Предводитель столичной нечисти с удовольствием, до дыма и вони, потер лапы. Сатанинскому отродью не было дано знать будущее, а прошлое все они вымазали дерьмом. И только нечистые дела превозносились до небес записными историками. Нечистые, как сказал бы Аэроплан Леонидович, самые заядлые актуальщики в мире, занимают исключительно первые места по злободневности. Грядущее для самого захудалого чертенка было привлекательно, как для кота валерьянка. Оно пьянило и неудержимо влекло к себе, и жажда была настолько велика, что все специалисты по будущему, как правило, от Лукавого — или свет несущие люциферы, или же от них профессора и академики науки, питающие страсть к раскрашиванию грядущего в пастельные тона. Надо ли особо подчеркивать то прискорбное обстоятельство, что твердо обещанные в России перемены к лучшему никогда не сбываются?

Великий Дедка мог решиться посмотреть будущее, но если бы он сделал это, то в будущем и остался бы навсегда. Прямого сообщения настоящего с будущим нет, иначе невозможно было бы естественное развитие. Ему было вполне достаточно того, что будущее существовало, стало быть, человечеству еще немало придется пострадать на своей грешной земле и напрасно оно живет так, словно уже наступил последний день, словно впереди лишь жуткое и пустое Ничто.

Великий Дедка знал, чем закончится нынешняя встреча с Всемосковским Лукавым. И поэтому он прокручивал в памяти события последнего времени, не желая допустить ошибки со своей стороны. Он предчувствовал свою ошибку, но понять, в чем она состоит, не мог — видимо, в их соперничество стал вмешиваться сам Вселенский Сатана. Предводитель московской нечистой силы в последние дни явно комплексовал, и особенно это стало ясно Дедке из его рассуждений после посещения Степкой Лапшиным «Бес-кудниковской коммуны».

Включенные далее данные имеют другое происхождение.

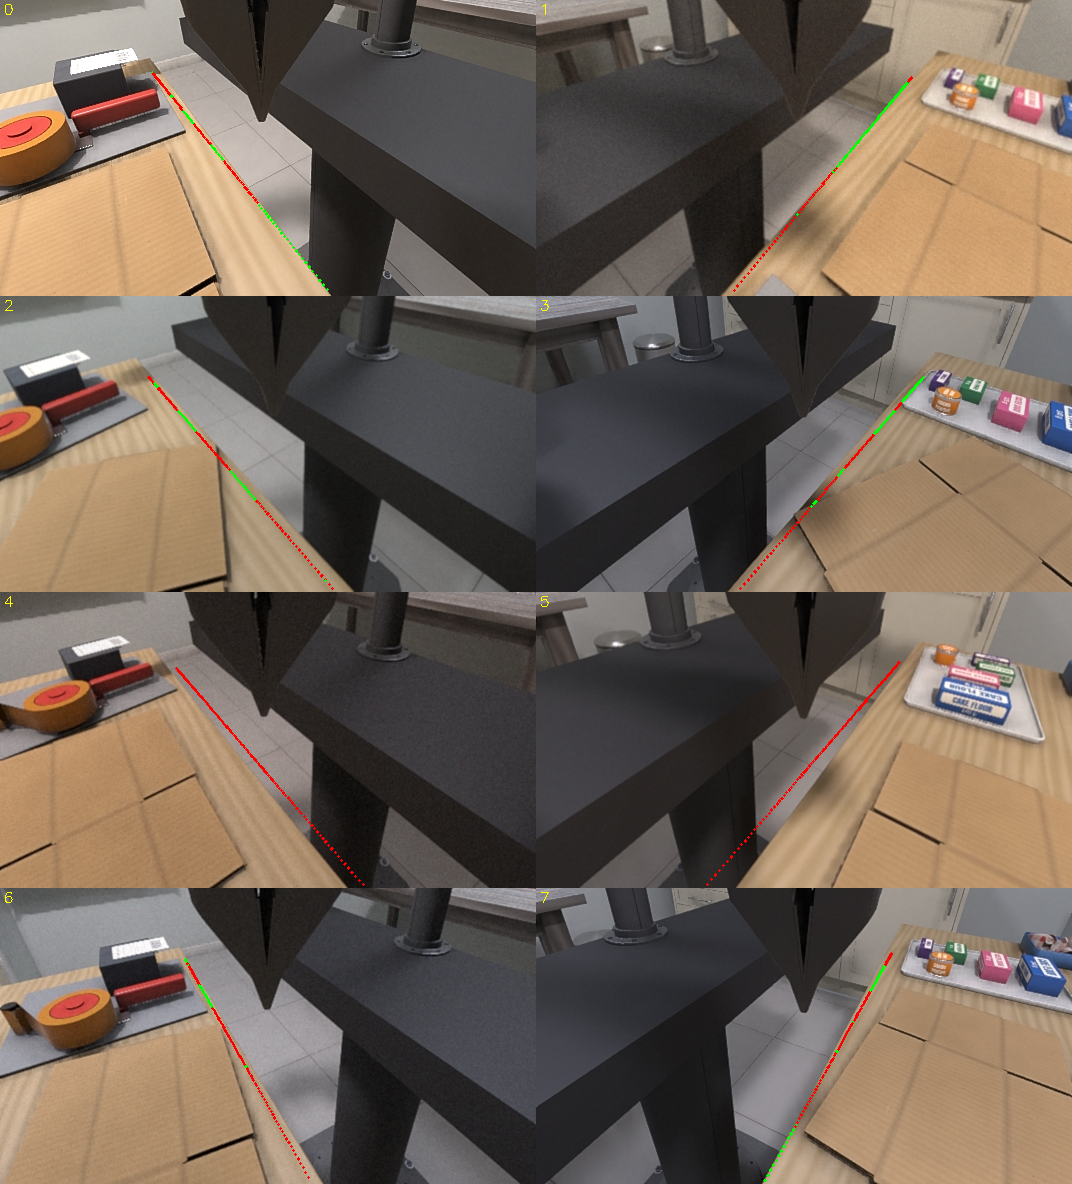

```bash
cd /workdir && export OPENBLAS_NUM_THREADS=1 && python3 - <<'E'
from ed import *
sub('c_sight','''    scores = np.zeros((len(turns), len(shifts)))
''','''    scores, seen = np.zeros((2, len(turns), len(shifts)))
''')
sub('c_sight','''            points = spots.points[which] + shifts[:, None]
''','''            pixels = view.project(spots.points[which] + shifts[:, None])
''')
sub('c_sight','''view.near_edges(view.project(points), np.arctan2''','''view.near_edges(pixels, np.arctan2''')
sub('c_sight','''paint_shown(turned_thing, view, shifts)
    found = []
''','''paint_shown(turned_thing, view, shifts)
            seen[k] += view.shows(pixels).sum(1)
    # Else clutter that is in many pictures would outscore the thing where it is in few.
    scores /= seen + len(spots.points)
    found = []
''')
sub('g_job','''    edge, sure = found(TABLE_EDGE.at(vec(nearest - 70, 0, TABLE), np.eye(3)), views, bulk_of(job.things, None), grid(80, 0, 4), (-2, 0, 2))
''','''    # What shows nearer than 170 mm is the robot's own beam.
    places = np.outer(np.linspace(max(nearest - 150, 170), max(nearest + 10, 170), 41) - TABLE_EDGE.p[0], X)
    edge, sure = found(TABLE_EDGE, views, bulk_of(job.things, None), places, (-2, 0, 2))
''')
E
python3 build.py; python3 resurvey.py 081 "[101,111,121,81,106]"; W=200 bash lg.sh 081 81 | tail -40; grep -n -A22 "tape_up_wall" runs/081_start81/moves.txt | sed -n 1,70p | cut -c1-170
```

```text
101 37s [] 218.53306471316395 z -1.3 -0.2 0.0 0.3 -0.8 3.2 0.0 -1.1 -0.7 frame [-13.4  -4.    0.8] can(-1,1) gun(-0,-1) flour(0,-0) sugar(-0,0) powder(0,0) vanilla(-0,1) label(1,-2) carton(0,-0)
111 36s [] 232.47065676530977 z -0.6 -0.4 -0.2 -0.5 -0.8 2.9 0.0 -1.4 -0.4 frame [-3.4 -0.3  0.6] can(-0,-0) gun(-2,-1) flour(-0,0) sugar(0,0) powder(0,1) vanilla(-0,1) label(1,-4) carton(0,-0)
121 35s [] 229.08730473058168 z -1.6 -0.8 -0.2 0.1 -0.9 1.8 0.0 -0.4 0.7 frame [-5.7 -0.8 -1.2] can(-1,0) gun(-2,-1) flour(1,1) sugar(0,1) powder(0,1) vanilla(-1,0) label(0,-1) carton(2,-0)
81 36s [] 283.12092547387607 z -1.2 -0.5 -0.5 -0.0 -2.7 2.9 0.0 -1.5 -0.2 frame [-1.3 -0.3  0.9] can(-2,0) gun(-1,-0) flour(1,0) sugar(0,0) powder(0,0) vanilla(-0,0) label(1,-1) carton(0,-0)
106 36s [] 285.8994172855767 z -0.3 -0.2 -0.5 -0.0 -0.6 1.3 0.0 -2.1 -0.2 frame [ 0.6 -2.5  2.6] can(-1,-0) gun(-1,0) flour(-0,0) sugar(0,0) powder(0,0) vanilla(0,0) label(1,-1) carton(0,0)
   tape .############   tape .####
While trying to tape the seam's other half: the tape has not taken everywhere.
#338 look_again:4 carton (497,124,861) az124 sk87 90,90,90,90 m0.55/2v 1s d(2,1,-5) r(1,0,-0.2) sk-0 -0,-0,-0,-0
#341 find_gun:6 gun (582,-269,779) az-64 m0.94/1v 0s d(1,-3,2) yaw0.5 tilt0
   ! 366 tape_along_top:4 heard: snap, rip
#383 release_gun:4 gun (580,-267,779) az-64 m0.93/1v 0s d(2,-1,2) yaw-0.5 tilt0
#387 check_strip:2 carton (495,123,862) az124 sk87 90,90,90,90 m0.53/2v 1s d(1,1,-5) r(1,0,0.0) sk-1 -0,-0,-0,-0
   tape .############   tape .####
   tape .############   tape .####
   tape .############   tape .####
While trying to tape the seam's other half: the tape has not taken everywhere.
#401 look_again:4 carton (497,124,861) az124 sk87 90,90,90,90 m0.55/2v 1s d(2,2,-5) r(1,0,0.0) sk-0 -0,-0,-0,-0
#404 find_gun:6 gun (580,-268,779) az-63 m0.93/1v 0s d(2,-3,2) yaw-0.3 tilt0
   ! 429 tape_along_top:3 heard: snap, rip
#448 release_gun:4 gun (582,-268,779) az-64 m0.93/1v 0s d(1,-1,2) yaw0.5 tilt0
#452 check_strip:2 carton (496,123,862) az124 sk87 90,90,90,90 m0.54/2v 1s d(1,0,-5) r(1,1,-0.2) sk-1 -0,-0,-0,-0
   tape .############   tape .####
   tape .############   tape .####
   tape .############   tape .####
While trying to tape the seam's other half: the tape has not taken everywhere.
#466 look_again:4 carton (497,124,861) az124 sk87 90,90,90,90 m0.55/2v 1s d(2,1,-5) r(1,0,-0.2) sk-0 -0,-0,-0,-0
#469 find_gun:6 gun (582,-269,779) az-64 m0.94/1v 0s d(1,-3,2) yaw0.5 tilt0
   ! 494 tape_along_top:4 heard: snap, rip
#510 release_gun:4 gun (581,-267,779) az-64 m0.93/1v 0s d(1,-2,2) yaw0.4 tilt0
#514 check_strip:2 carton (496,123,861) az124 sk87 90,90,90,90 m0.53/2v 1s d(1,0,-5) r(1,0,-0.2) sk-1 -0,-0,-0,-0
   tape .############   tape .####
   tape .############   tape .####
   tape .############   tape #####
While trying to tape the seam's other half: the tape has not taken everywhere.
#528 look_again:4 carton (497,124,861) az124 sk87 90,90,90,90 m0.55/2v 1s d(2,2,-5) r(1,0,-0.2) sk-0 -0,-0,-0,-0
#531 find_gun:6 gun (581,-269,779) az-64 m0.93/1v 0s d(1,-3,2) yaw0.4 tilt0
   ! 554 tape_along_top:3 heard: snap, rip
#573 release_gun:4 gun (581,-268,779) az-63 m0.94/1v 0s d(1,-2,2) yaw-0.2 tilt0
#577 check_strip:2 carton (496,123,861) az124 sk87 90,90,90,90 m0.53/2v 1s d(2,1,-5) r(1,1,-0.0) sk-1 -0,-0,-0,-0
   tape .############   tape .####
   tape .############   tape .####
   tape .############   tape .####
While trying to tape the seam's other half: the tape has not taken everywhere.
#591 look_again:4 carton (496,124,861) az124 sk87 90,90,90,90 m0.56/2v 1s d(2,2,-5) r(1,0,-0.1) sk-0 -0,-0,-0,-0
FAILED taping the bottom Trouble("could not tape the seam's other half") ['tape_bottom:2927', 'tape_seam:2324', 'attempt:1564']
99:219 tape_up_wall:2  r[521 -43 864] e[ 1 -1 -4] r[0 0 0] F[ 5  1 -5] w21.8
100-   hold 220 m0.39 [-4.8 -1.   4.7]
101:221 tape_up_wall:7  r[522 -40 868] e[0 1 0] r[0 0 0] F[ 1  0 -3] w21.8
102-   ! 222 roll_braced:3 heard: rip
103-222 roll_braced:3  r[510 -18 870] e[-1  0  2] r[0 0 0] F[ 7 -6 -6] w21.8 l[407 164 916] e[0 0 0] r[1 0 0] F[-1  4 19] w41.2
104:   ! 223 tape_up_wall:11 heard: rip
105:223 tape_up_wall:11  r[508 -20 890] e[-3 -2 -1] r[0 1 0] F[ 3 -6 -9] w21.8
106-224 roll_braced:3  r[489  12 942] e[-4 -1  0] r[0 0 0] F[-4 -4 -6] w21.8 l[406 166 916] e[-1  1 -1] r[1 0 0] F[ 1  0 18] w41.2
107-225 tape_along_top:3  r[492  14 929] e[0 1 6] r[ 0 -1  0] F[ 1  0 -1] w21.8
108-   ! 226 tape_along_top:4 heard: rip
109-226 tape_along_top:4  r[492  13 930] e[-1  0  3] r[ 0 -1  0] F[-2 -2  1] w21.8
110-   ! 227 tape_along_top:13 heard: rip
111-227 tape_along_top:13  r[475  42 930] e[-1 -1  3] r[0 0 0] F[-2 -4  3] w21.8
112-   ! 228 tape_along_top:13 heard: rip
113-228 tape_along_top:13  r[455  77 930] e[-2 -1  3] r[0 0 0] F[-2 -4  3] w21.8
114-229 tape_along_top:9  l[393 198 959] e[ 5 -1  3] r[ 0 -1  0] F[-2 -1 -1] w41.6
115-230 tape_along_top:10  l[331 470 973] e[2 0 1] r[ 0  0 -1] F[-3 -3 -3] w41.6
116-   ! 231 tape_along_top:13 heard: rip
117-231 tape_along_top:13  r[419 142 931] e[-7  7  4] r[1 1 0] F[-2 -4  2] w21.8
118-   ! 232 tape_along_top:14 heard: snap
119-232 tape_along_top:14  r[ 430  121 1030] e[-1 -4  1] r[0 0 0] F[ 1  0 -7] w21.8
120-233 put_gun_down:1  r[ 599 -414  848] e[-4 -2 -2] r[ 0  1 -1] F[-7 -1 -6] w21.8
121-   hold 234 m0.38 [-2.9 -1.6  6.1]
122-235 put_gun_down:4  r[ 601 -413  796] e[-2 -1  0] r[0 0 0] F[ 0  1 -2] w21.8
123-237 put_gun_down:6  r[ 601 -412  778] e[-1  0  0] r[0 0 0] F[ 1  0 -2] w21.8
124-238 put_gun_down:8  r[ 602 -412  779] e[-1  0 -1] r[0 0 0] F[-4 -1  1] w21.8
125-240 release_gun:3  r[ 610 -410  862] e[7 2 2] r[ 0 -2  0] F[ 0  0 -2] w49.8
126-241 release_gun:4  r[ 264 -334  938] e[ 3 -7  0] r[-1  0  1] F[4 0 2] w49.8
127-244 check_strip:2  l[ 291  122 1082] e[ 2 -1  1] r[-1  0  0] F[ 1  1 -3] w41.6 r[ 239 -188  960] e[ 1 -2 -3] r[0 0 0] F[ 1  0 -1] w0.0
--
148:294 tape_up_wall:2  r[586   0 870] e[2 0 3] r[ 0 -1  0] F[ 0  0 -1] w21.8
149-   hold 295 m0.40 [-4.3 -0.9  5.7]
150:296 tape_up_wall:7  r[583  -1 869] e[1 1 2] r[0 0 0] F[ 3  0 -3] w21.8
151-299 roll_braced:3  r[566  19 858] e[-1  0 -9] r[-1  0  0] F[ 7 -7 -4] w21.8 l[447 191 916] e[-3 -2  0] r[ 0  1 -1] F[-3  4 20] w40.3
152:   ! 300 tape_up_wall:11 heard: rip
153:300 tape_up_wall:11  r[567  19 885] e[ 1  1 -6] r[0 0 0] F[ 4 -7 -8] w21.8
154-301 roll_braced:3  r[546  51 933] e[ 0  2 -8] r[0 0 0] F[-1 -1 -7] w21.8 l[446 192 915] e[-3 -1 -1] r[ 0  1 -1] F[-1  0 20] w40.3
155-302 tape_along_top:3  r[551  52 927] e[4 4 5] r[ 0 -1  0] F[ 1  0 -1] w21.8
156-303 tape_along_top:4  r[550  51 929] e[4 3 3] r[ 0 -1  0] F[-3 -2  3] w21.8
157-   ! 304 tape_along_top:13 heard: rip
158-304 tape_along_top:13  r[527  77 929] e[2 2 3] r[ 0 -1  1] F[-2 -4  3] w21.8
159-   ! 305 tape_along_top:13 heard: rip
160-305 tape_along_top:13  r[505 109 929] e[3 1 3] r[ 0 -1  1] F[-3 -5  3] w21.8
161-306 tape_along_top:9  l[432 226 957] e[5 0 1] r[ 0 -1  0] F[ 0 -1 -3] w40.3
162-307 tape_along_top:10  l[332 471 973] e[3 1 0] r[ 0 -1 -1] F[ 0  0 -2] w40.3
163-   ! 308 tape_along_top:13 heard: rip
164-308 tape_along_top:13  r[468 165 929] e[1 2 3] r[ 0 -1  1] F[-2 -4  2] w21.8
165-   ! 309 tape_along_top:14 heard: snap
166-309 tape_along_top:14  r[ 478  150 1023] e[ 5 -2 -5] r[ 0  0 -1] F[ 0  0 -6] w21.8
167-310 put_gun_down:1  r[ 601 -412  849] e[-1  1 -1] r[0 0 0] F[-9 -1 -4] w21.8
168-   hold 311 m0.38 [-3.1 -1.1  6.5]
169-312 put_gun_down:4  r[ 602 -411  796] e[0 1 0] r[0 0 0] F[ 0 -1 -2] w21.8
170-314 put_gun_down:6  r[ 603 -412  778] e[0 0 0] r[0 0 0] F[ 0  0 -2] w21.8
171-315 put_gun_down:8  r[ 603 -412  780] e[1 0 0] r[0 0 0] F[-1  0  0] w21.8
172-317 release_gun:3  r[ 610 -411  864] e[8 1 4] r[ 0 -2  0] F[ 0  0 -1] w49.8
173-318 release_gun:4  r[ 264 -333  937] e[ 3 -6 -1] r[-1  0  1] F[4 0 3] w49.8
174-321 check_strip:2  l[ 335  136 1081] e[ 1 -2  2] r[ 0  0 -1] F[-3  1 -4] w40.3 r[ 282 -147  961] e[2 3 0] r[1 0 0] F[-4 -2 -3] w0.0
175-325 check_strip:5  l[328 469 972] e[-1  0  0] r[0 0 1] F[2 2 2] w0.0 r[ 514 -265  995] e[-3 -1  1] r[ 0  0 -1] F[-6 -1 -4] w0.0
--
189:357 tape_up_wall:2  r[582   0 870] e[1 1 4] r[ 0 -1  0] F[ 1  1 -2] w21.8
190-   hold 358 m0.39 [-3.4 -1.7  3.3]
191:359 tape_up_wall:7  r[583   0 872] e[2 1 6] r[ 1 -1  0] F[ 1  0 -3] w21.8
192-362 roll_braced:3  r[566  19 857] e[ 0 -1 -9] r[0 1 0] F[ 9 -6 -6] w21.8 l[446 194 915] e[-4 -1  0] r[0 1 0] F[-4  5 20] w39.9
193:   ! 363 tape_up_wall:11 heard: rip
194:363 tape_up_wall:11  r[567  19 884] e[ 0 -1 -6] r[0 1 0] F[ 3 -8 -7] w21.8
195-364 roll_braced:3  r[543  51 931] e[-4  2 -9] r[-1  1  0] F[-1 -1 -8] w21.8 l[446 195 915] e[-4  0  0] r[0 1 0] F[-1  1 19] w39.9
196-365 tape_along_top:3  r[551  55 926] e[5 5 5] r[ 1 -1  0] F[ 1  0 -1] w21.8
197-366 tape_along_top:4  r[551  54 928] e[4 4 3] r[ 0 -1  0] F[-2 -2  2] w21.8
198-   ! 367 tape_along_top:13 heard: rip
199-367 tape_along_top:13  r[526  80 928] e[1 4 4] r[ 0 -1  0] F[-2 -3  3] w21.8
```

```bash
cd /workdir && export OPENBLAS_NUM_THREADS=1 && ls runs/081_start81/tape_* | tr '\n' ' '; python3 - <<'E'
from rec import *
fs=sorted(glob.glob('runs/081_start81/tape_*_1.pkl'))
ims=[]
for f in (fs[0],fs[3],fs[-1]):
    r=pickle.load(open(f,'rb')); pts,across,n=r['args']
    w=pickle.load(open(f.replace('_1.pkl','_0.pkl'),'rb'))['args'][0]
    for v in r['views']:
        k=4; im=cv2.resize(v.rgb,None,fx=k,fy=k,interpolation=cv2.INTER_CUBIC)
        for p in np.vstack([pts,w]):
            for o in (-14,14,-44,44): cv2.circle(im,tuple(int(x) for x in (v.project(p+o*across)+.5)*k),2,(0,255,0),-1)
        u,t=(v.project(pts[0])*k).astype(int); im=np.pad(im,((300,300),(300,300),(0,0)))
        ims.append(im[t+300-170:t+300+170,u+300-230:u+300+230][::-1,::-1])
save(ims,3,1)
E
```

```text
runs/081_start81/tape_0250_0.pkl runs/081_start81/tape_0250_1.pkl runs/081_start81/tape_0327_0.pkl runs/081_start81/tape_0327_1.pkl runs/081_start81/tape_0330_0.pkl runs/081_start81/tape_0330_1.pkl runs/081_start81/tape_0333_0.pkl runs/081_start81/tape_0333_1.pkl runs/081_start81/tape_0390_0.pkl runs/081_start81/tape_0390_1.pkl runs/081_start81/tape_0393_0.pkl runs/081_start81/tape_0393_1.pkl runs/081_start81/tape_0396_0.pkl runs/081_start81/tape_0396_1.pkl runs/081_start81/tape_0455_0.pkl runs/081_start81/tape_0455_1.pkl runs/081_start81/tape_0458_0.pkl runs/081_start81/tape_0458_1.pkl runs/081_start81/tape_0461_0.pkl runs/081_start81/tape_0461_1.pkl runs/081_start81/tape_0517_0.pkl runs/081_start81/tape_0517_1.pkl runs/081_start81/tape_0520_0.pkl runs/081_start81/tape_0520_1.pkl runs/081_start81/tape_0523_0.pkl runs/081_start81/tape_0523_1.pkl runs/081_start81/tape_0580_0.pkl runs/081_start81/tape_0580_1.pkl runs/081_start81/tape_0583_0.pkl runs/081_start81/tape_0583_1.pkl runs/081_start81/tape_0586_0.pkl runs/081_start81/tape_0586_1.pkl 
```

— Вот вы, поди, и не задумывались над тем, что я, окаянный, захотел сделать людьми счастливыми? — спросил он тогда с большим раздражением. — Мы, нечистые, эксплуатируем прошлое, поскольку настоящего никакого нет. Настоящее мгновенно превращается в прошлое, и этот миг, как он называется в одной песне, отнюдь не является жизнью. Жизнь — это прошлое, вот почему она озабочена своим будущим. Борьба за лучшее будущее ведется хомо сапиенсом самыми бесчеловечными способами. Двадцатый век в этом смысле самый окаянный. Именно мы, нечистые, отодвинули от человека пределы преступления так далеко, что переплюнуть по жестокости Гитлера, Сталина, Пол Пота и их соратников практически невозможно без применения оружия массового поражения. И что же? Вместо Гитлера появились люди с теорией «золотого миллиарда» — тот же фашизм и тот же расизм, но экономический, отказывающий в счастье большинству человечества. А между тем, человеческая память накопила столько горючего материала, настолько перенасыщена сведениями, фактами, конкретными виновниками конкретных преступлений, национальными обидами, межрелигиозными распрями, политическими противоречиями, недружелюбием, эгоизмом, территориальными претензиями, желаниями отомстить обидчику, что, право же, эта угроза ничуть не меньше термоядерной. То есть, прошлое человечества стало самой большой угрозой его будущему. Жизнь стала угрозой самой Жизни.

Мы слуги Знания. А знание — это, прежде всего, память. Она прекрасный инструмент, но… Откровенно говоря, ни в одном из предыдущих веков нечистой силе так не удавалось расчеловечивание, как в двадцатом. Очень легко стало лишать людей того, по причине чего они и называются людьми: чести, достоинства, порядочности, благородства, веры, верности, родительского и сыновнего чувств, чувства долга, любви к родине, к родным гробам, к традициям, между прочим, и к истории. Люди с поразительной легкостью стали отказываться от десяти заповедей. Вместо них, правда, придумали принципы, чтобы окончательно забыть о заповедях. Память человеческая все больше становится в этих условиях памятью о Зле. Нам, лукавым, и совращать нынешних людей-то незачем — народ поистине к разврату давно готов. А это путь — в Никуда.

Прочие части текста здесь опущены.